CS4811: Homework 6 --- Learning Decision Trees


Due: Friday, April 25, 2014, 11:59pm.
(Assigned: Friday, April 11, 2014.)

Reminder: This is an individual assignment. All the work should be the author's and in accordance with the university's academic integrity policies. You are allowed to use any written source in preparing your answers, but if you use any other source than the textbook and the class notes, you should specify it on your assignment.

Problem:

In this assignment, you will implement the basic algorithm for learning decision trees.

You should implement your own code from scratch. You may consult existing implementations but you may not build on them. The textbook's web site has Java, Python and Lisp implementations, if you'd like to take a look.

Task:

Implement a decision tree learner that uses the "probability error" heuristic that we discussed in class. Use your program in the following dataset: http://archive.ics.uci.edu/ml/datasets/Mushroom It is fine for your program to work on the mushroom dataset only. In other words, you are not required to write a general purpose decision tree program. You may hardcode that the dataset has 22 attributes, and also the possible values for each of the attributes. However, in addition to the original dataset, we will test your program with a subset of it.

The program should print a trace of how the decision tree is generated. For each node of the decision tree, the trace should include information about each attribute tested and its probability of error value and the attribute that was chosen, in a way similar to the slides. When the final decision tree is generated, print the tree in a way that is readable and is convenient to you. For example, you can traverse the tree in a depth first fashion and print it as text, indenting each level by a few characters. Printing must be part of the program because we will test your code with different datasets. According to the description file the dataset has missing values for attribute 11, the stalk root. Simply replace the "?" with an "m" for missing, and use is as the value.

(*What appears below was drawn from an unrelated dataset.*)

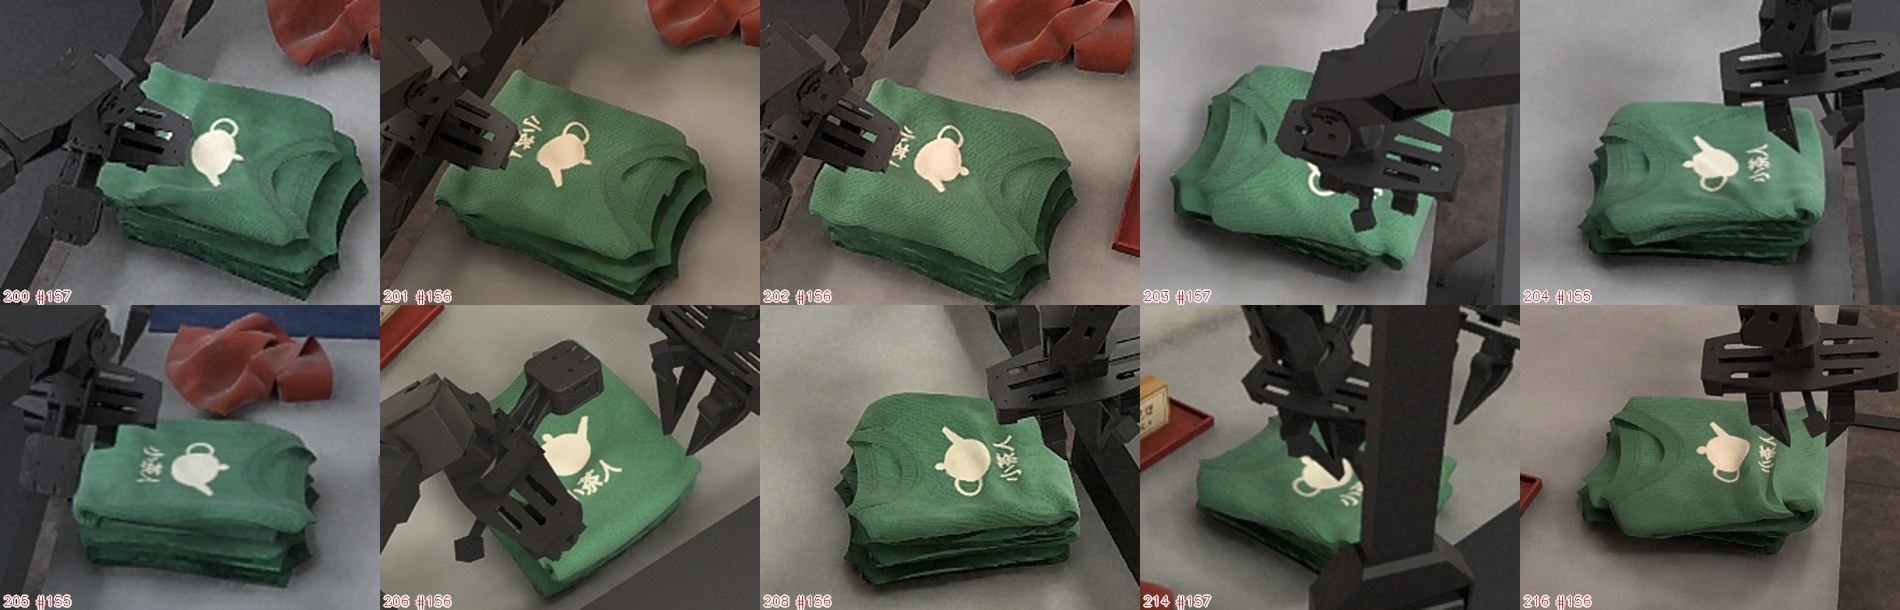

Write a short report that describes your implementation, and presents a discussion of the results. In your submission include a file named README that contains full instructions on how to execute your code. We should be able to test it with another set of examples from the mushroom domain. In your documentation explain how we can feed another data file to your program, and what kind of output to expect. You are free to use any language that runs on the CS department Linux platforms.



Submit the following on Canvas. Hardcopies are not needed.